So now that you’ve seen these pre-images, it should be relatively clear how to create neighborhoods around each of the open sets.  It still takes a bit of proof, but it’s nowhere near the difficulty of the standard Urysohn’s.

I encourage you, further, to draw some pictures.  My rule of thumb is: draw at least five different pictures; four easy ones and a hard one.  Find out where the preimages are in each of these.  Remember, too, that not every metric space looks the same; what would this look like, for example, in the taxi-cab space?  Or in some product space?  Or in the discrete space…?

## Nested Kind of Topology.

### October 16, 2011

In the last post, I posted a topology on $\{1,2,3,\dots, k-1\}$ where the open sets were

$\{\emptyset , \{1\}, \{1,2\}, \{1,2,3\},\dots, \{1,2,3,\dots, k-1\}\}$

You can check that this is, in fact, a topology and it, in fact, has exactly $k$ elements.  But this is also a really nice topology for intro-topology students.  Why?  Because it has some strange properties which are easy to get your hands on and prove!  Let’s show some of these.  For the sake of brevity, let’s call this topology $P$.

$P$ is not Hausdorff.

This is easy to see.  Pick the elements 1 and 2.  The only set which contains 1 but not 2 is $\{1\}$, but there is no set which contains 2 but not 1.

$P$ is $T_{0}$.

Two points are topologically indistinguishable if they have exactly the same neighborhoods; a $T_{0}$ space is one where each point is topologically distinguishable.  It is trivial to check that this holds.

$P$ is connected.  (!)

This is somewhat surprising to me (especially because of how disjoint it "seems"!) but if we attempt to find a separation we find that it is impossible: every open set contains 1 except the empty set, so, in particular, no two open sets have trivial intersection unless one is empty.
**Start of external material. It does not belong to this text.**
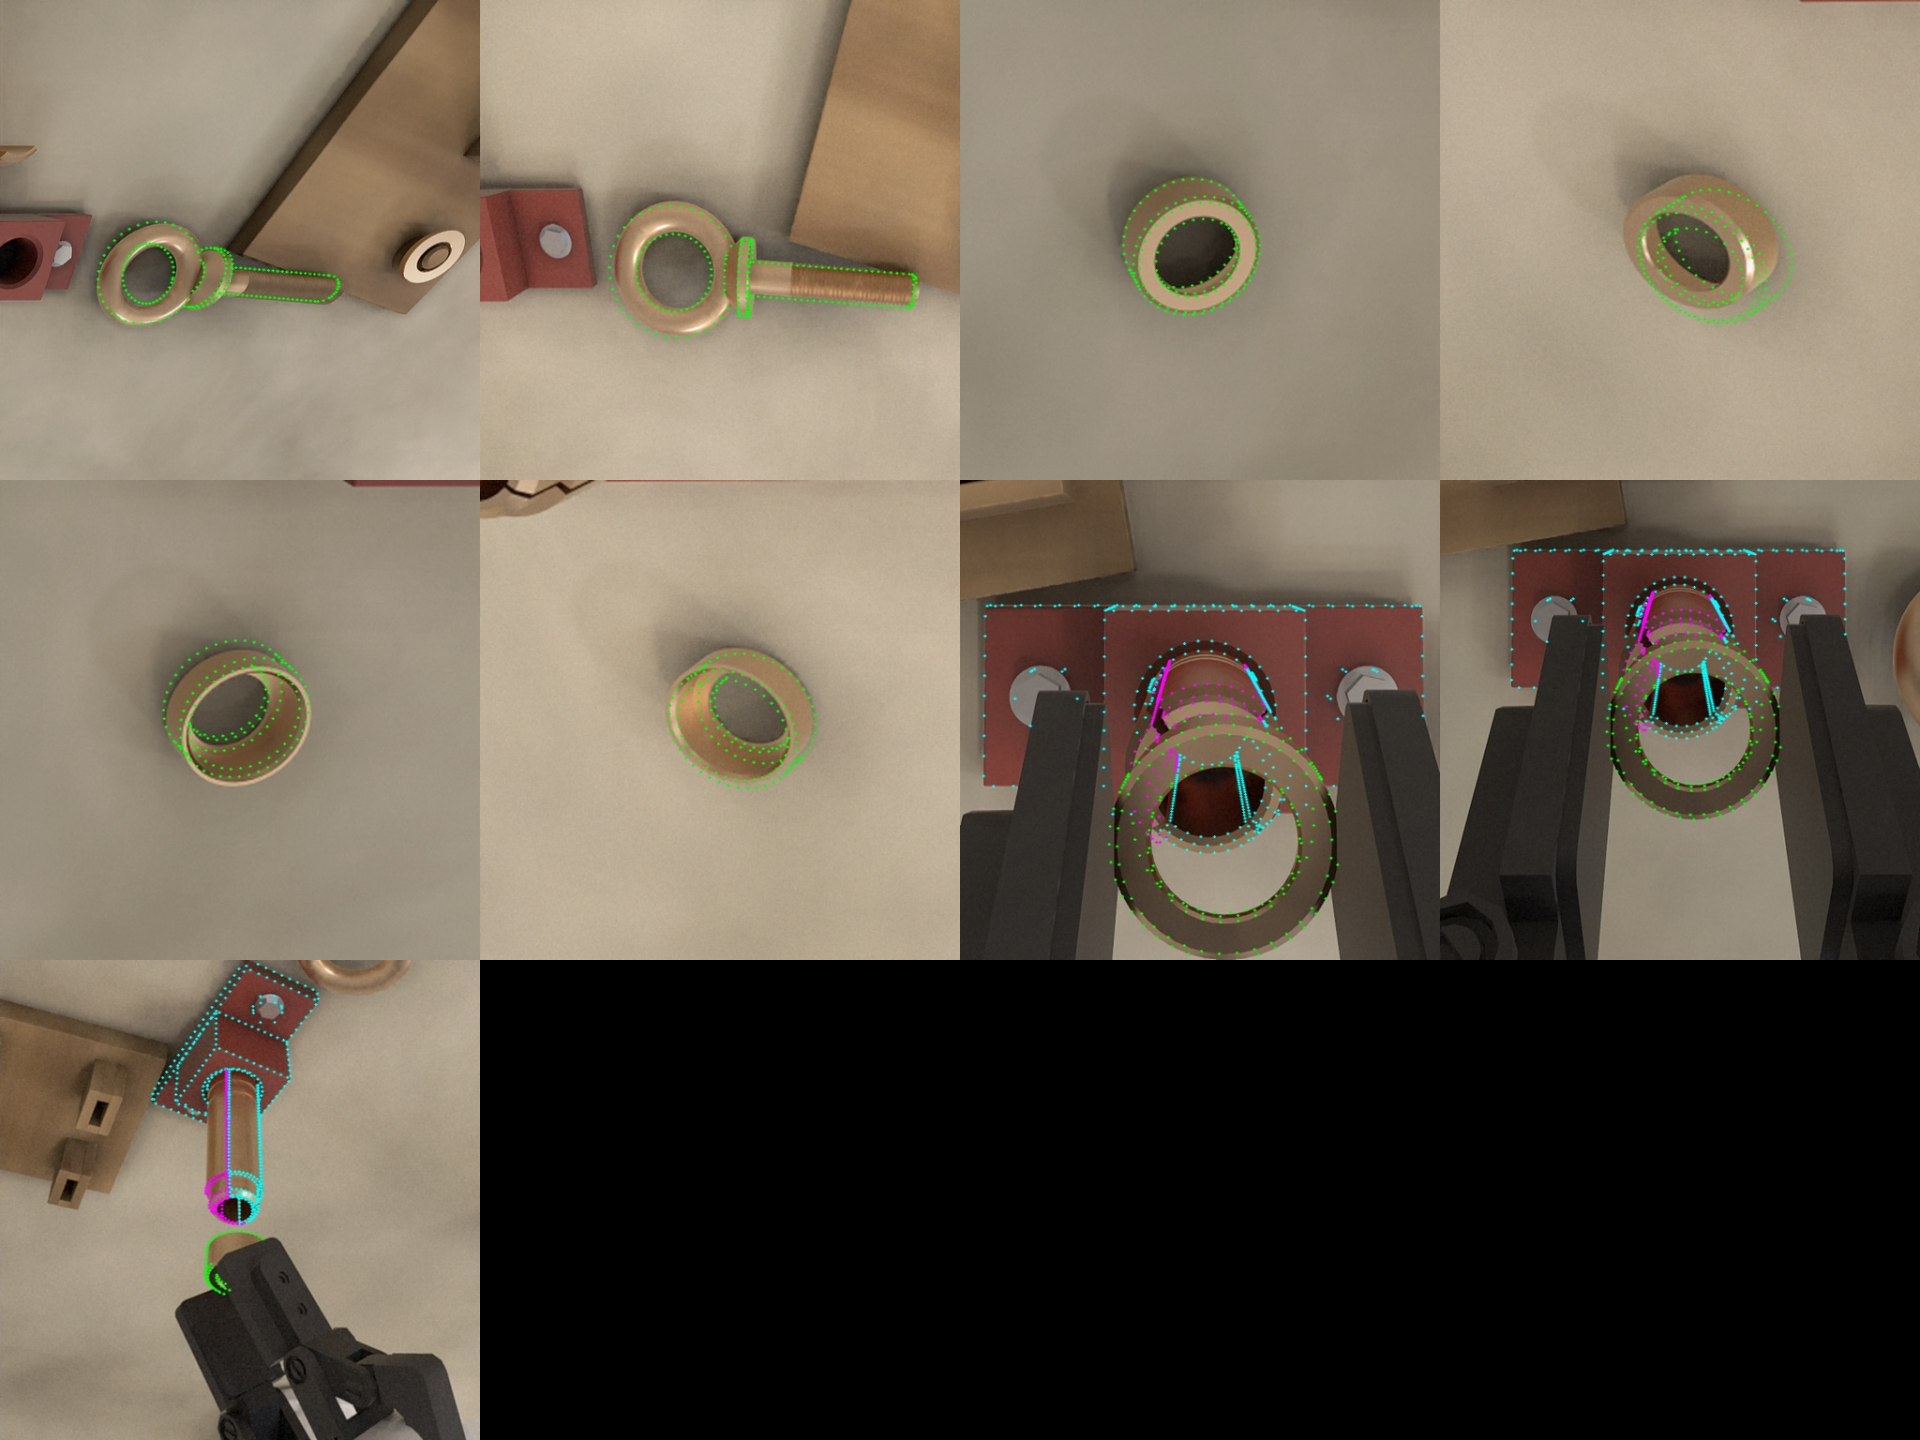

A function $f:{\mathbb R}\rightarrow P$ is continuous if and only if the sets of all $x$ which map to $n\in \{1,2,3,\dots, k-1\}$ are open (in the standard topology on ${\mathbb R}$

This is simply taking preimages.  I mention it because actually DRAWING the function on the "plane" (where the "x-axis" is ${\mathbb R}$ and the "y-axis" is $\{1,2,3,\dots, k-1\}$ we get something which does not at all look continuous (unless it is constant —).  This is perhaps a good exercise for intro topology students to work out so that they can see that not all continuous maps "look" continuous.  Of course, there are many other ways to see this using other spaces.

Limits?  What about the sequences in this set?  Let’s remind ourselves what convergence is:  $\{x_{n}\}\rightarrow x$ if for every open set $U$ containing $x$ there is some $N$ such that for all $n\geq N$ we have $x_{n} \in U$.  Note then that:

$\{1,1,1,1,1,\dots\}$ converges to $1$.

$\{2,2,2,2,2,\dots\}$ converges to $2$.

and so on.  But then we have

$\{1,2,1,2,1,\dots\}$ which converges to 2, but not to 1 (why?).

$\{1,2,3,1,2,3,\dots\}$ which converges to 3, but not to 2 or 1 (why?).

and so forth.  In fact, if we have an infinite number of the numbers $n_{1}, n_{2}, \dots, n_{r}\in \{1,2,\dots, k-1\}$ then this sequence will only converge to $\max(n_{1}, n_{2}, \dots, n_{r})$ which is kind of a neat characterization.  In fact, this takes care of most (all?) of the sequences.

Limit Points?  A limit point $p$ of a subset $A$ is a point such that for every open $U$ containing $p$ we have $A \cap (U-\{p\}) \neq \emptyset$

Consider the subset $A = \{1\}$ and let’s see if there are any limit points.  What about 2?  Well, we have that $\{1,2\} - \{2\} = \{1\}$ so the intersection of this with $A$ is nontrivial.  Similarly, the other open sets containing 2 have nontrivial intersection with $A$ which includes more than the element 2.  What about 3?  Same deal.  And 4?  Yes.  So we can now ask: what’s the closure of $\{1\}$

Consider $A = \{1,2\}$ and we will start looking at the element 3.  Is 3 a limit point?  For the same reasons above, it is.  So what is the closure of this set?

Let’s be a little adventurous and ask what about $A = \{1, 3\}$.  For the same reasons as above, $4,5,6\dots, k-1$ are all limit points, but what about 2?  In fact, it is.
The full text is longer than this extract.